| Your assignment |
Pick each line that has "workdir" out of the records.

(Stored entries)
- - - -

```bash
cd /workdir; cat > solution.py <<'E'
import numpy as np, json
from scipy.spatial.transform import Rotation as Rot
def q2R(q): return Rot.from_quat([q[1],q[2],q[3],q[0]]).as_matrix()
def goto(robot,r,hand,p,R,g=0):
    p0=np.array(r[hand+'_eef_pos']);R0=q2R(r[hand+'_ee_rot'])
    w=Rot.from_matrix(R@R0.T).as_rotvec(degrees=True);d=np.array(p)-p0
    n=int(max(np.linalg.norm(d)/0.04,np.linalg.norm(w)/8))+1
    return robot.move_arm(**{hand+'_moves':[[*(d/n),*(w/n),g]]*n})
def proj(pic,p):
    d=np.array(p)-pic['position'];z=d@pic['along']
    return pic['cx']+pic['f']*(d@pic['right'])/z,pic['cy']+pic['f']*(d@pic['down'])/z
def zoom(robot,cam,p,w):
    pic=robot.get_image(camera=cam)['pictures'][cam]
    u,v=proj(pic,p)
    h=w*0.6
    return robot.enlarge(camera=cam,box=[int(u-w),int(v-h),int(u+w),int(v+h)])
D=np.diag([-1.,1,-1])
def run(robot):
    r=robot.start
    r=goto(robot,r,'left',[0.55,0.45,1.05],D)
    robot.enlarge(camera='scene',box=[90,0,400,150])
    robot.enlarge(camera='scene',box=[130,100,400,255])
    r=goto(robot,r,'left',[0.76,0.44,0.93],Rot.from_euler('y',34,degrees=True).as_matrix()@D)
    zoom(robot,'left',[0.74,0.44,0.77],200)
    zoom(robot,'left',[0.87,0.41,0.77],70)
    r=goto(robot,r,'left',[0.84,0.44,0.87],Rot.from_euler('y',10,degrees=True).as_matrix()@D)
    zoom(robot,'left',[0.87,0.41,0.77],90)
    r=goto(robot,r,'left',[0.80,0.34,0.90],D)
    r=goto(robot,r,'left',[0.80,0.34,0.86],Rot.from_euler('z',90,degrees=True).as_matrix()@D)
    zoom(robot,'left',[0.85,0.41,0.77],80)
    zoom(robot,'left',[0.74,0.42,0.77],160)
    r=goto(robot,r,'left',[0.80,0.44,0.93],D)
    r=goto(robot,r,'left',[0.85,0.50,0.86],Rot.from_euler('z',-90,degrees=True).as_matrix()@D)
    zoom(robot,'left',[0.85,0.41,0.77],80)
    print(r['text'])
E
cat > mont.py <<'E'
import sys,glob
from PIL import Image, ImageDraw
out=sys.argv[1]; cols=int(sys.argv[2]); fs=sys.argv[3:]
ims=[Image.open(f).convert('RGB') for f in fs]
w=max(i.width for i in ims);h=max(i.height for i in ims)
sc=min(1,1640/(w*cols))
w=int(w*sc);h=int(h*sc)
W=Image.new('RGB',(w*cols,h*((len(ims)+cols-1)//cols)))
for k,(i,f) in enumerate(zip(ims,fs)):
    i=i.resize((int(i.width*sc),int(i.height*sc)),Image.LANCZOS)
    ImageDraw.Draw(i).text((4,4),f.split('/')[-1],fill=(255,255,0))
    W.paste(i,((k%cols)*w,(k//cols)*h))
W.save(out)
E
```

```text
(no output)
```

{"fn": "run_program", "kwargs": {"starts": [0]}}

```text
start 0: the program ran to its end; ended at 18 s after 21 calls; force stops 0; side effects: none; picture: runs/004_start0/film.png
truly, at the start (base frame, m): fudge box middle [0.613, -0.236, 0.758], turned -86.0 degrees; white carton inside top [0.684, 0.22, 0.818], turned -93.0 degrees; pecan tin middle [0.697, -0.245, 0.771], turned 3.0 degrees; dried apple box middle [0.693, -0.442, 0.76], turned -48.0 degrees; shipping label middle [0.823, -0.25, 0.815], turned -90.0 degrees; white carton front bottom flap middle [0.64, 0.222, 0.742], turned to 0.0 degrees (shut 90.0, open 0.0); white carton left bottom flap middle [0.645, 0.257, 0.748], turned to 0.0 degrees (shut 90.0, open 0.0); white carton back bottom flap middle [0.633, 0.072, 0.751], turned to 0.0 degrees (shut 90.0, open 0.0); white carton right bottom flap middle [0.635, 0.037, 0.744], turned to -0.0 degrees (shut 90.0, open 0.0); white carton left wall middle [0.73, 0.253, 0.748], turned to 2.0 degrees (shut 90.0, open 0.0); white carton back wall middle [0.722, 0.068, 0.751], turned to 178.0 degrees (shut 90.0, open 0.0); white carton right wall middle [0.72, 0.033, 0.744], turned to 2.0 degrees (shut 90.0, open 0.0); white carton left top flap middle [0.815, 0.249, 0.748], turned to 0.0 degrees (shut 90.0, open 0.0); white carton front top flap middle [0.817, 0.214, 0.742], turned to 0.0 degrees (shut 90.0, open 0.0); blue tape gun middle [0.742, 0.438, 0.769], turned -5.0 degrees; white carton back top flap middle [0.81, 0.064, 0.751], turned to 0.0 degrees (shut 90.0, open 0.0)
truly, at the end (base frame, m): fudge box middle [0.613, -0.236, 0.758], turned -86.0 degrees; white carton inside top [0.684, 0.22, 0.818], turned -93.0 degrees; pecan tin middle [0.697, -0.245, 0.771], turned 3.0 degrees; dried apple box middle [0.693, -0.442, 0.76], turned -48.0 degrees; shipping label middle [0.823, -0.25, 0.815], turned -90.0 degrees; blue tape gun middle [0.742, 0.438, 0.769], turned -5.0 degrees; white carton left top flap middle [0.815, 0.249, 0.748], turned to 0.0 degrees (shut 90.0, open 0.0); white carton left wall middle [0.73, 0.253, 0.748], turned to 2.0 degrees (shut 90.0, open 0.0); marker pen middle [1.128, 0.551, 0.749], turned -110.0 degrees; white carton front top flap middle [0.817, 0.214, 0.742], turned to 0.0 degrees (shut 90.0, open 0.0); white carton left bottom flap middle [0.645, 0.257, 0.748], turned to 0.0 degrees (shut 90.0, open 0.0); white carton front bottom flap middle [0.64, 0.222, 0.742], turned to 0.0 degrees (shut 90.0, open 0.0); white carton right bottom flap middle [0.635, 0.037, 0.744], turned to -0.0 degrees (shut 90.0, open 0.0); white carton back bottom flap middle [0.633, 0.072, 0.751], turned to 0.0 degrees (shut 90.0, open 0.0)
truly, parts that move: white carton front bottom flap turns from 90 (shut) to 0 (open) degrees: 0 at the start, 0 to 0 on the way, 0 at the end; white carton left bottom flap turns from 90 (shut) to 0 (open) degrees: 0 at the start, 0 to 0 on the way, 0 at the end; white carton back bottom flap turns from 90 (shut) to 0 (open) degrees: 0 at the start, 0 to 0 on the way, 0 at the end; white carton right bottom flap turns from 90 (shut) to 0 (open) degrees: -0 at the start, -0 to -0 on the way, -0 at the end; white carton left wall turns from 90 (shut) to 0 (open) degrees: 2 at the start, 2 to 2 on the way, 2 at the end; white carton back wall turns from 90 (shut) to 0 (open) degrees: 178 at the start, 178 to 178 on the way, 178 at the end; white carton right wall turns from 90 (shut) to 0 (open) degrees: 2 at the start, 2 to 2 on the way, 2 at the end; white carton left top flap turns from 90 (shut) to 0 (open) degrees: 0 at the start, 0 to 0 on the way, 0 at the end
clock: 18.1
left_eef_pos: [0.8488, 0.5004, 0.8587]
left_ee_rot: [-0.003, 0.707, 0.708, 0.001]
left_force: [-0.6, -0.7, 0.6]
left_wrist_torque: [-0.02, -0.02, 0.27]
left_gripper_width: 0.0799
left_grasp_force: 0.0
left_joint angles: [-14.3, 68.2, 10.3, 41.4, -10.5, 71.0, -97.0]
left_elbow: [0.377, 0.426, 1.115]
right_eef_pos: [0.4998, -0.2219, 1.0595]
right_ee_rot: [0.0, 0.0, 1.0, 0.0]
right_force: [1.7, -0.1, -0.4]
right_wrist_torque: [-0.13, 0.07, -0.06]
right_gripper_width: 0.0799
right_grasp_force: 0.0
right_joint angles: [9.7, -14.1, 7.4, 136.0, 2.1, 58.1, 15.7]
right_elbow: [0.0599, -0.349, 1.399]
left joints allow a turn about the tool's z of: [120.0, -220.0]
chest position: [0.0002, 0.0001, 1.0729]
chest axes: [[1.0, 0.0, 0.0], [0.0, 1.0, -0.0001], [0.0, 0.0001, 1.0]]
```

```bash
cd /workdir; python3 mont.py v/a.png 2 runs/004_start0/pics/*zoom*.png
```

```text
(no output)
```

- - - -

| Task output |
cd /workdir; cat > solution.py <<'E'
cd /workdir; python3 mont.py v/a.png 2 runs/004_start0/pics/*zoom*.png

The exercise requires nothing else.